This post was written by Paul Barrett.
My project is a somewhat crazy attempt to locate Austin Clarke’s writing within the thematic and generic boundaries of Canadian modernism. Why crazy? Well, what does Clarke’s work – even his early writing – have to do with Canadian modernism? What generic and thematic connections are there between Canadian modernism and Clarke’s work? In addition to addressing these specific questions, I am also interested in why Clarke’s writing – particularly his early work – has been largely ignored by Canadian and Caribbean critics alike. My working thesis is that the untimeliness of these works – coming too late for modernism and too early to be qualified as ‘multicultural writing’ – the generic hybridity of Clarke’s early writing, and the transnational quality of these early works has baffled critics. I focus on Clarke’s first novel, The Survivors of the Crossing, a transnational Canadian novel concerned with questions of race and nation that was written throughout the 1950s and 1960s and published in 1964 (before Klinck’s Literary History of Canada!). The transnational bent of Clarke’s early novels, the focus on representations of race and racism in pre-multicultural Canada, and the formal qualities of Clarke’s work all made it difficult for Canadian critics in the 1960s and 70s to place Clarke’s writing within a familiar framework. Thus his early novels have received virtually no critical attention despite being notable commercial successes.
To attempt to understand this gap in Canadian scholarship I’m beginning with the provocative hypothesis that Survivors may be understood as an instance of late modernism in Canada. It is perhaps an instance of what Kronfeld calls “marginal modernisms” that lie beyond “the powerful cartographic paradigm: international modernism = Europe + United States” (4). However, the question remains: what aesthetic / formal / thematic elements in Clarke’s work might locate Survivors within Canadian modernism? And if the text can be identified as a form of late modernism, how might it redefine aspects of modernist Canadian fiction? Survivors begins with a letter from Canada to plantation workers in the Caribbean. The letter writer locates Canada at the center of global modernity, insisting that “Canada is a real first-class place!” and that “the word Canada mean something like progressiveness!” (9 – 10). The novel thus seems to invert colonial modernity by recasting Canada as a sign of modernity and contemporaneity and the British system of plantation labour as the relic of a less progressive era.

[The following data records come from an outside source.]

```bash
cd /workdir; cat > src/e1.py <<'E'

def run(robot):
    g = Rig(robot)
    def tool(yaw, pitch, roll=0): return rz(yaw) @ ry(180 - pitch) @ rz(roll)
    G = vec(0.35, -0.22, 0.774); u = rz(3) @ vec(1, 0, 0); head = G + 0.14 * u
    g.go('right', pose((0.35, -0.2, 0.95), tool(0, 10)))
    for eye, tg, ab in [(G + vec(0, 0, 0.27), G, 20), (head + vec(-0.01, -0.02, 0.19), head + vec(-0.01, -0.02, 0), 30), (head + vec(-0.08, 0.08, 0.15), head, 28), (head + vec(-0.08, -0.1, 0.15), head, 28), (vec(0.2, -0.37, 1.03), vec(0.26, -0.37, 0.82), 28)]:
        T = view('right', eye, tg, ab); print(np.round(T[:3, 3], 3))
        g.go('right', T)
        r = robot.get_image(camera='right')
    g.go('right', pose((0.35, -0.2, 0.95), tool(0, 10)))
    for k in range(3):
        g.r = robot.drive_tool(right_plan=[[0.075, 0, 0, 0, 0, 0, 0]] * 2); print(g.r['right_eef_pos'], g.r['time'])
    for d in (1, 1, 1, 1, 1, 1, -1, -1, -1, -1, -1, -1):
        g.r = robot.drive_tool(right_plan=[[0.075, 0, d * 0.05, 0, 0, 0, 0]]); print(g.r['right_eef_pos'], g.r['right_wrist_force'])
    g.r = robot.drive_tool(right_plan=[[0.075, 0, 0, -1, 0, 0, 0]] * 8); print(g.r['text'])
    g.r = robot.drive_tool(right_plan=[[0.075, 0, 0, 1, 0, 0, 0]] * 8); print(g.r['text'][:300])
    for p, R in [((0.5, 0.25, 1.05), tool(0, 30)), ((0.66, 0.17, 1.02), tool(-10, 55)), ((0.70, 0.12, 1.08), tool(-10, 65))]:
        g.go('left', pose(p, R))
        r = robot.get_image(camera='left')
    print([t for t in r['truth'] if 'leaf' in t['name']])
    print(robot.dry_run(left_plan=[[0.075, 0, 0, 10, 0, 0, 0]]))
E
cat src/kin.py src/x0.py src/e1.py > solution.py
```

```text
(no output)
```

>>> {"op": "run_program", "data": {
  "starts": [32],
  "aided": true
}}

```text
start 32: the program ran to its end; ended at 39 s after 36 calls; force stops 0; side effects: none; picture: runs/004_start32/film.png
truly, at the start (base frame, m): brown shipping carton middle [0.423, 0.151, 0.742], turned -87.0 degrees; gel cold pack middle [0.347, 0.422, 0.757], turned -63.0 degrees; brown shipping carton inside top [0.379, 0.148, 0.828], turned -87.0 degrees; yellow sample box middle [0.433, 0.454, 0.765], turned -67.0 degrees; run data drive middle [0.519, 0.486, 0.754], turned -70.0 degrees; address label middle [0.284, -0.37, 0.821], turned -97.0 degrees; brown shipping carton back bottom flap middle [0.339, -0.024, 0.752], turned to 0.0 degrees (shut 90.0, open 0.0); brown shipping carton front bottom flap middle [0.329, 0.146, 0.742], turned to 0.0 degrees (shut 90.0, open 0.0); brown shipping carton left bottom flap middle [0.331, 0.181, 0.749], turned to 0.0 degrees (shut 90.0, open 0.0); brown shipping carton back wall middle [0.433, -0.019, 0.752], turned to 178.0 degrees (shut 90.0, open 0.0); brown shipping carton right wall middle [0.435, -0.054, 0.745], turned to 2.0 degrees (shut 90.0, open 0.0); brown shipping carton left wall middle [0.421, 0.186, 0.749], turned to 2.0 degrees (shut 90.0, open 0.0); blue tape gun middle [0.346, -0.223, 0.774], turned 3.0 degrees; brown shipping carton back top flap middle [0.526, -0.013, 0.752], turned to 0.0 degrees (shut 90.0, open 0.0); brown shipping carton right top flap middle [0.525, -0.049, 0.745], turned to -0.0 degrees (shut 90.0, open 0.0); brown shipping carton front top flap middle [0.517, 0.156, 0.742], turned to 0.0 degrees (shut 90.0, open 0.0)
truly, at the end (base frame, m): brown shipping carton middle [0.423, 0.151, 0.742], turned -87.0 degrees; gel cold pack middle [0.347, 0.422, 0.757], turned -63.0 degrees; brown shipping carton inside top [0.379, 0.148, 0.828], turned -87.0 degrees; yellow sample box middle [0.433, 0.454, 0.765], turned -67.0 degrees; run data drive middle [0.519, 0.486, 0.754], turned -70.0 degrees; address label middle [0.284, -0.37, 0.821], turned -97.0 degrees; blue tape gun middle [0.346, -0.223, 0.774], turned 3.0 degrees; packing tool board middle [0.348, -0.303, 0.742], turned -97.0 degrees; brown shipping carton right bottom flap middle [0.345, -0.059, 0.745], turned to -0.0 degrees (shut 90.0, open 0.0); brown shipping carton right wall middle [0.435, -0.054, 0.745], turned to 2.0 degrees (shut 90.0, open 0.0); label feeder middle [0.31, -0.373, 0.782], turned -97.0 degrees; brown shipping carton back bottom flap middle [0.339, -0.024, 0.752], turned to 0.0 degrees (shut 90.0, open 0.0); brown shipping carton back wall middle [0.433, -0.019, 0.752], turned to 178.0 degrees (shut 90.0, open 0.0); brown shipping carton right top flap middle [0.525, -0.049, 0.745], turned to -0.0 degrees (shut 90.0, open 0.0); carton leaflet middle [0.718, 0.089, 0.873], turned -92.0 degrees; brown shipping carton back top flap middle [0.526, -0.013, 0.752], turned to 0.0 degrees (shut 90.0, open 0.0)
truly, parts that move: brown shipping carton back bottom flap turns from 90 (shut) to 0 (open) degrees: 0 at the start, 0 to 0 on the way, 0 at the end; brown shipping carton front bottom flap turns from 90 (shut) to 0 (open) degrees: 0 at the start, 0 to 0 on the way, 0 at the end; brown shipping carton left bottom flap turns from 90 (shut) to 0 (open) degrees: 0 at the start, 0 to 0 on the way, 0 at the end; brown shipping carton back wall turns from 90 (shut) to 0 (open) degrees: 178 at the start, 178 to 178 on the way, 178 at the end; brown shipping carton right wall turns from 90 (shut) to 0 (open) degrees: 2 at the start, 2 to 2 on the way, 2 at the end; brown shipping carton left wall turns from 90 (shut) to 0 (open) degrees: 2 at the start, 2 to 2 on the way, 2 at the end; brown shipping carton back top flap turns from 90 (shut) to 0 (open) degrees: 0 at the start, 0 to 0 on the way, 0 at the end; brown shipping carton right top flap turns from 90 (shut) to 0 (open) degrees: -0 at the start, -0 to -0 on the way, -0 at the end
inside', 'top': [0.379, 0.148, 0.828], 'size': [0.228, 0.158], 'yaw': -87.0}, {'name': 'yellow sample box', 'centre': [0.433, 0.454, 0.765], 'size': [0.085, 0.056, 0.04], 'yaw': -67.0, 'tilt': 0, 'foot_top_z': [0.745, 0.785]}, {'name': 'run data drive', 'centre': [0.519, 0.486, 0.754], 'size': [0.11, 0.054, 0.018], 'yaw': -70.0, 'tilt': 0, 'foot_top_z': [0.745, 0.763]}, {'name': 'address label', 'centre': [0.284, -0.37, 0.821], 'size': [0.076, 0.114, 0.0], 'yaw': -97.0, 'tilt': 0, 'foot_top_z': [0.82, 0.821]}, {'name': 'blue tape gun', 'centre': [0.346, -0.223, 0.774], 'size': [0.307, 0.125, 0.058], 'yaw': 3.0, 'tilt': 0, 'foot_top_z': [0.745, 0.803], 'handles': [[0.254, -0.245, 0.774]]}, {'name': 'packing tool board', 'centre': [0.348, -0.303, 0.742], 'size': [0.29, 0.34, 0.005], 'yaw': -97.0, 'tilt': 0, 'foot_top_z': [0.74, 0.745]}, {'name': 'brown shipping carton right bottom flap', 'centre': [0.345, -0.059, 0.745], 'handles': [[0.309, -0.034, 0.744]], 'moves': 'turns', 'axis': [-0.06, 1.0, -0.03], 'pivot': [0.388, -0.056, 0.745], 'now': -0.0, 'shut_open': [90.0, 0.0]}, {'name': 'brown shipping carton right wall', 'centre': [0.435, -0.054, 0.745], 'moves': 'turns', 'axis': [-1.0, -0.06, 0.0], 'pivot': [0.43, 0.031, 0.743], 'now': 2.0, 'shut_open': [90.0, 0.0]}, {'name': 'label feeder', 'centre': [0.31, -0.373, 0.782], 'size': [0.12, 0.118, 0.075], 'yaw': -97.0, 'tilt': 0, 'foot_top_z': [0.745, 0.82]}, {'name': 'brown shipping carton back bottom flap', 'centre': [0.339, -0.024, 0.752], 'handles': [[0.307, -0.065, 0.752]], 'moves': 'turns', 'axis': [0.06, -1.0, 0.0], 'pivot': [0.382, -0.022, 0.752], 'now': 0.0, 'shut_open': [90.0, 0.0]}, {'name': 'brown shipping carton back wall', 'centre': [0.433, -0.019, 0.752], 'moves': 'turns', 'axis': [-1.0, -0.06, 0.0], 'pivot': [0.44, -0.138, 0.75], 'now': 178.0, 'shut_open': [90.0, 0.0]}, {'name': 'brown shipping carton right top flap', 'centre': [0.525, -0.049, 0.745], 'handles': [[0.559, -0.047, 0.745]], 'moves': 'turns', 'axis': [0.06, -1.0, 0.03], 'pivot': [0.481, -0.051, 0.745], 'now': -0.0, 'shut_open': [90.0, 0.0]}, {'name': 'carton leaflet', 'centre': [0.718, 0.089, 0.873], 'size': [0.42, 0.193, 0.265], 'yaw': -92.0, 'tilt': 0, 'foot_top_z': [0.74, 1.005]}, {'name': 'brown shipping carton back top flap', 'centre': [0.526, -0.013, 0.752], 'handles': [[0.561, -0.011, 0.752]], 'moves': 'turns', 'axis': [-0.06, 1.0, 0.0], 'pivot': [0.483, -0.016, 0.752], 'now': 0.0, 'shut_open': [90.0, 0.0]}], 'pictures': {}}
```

Movement is also a central theme of the novel as it is the movement of Caribbean people to Canada that leads the characters to see the plantation system anew. Clarke’s novel thus accords with Glenn Willmott’s argument that “The grounding of experience of modernity … in modern Canadian fiction is, therefore, not that of the dichotomy between or movement from the country to the town or city – the dichotomy of rural versus urban – but the deconstruction of that dichotomy or movement … the subtle ‘urbanization’ of the countryside itself” (152). In this case, however, it is the Caribbean countryside that is urbanized with Canada figured as a sign of global modernity. In what ways, then, does Clarke’s reimagining of Canada as a sign of modernity transform the manner in which he engages with the themes and motifs of Canadian modernism?
I am using topic modeling and Vocabulary Management Profiling software to try and answer these numerous questions. Topic modeling is a digital method of textual analysis that identifies recurring ‘topics’ or themes in a text and the relations between various topics within a single text or across multiple texts. I investigate the ways that topic modeling can help us understand the relationship between depictions of movement and space in Clarke’s novel. I am working in the William Ready Archives at McMaster University where Clarke’s archives (more than 22m of material!) are stored. I am also using Vocabulary Management Profiling software, which identifies marked shifts in an author’s use of language; I use this tool to assess the relationship between Clarke’s use of nation language and conventional English. I am particularly interested in tracing how Clarke’s use of nation language changes across drafts of the novel and may be affected by editorial intervention.
I’m still in the beginning stages of my project – scanning the multiple drafts of Clarke’s novel, converting the images into documents, and exploring the different methods for topic modeling. However, I hope that these methods will provide insight into the relationship between Clarke’s first novel and Canadian modernism and that Clarke’s work will provide a useful case study for understanding the implications of these digital methods of textual analysis.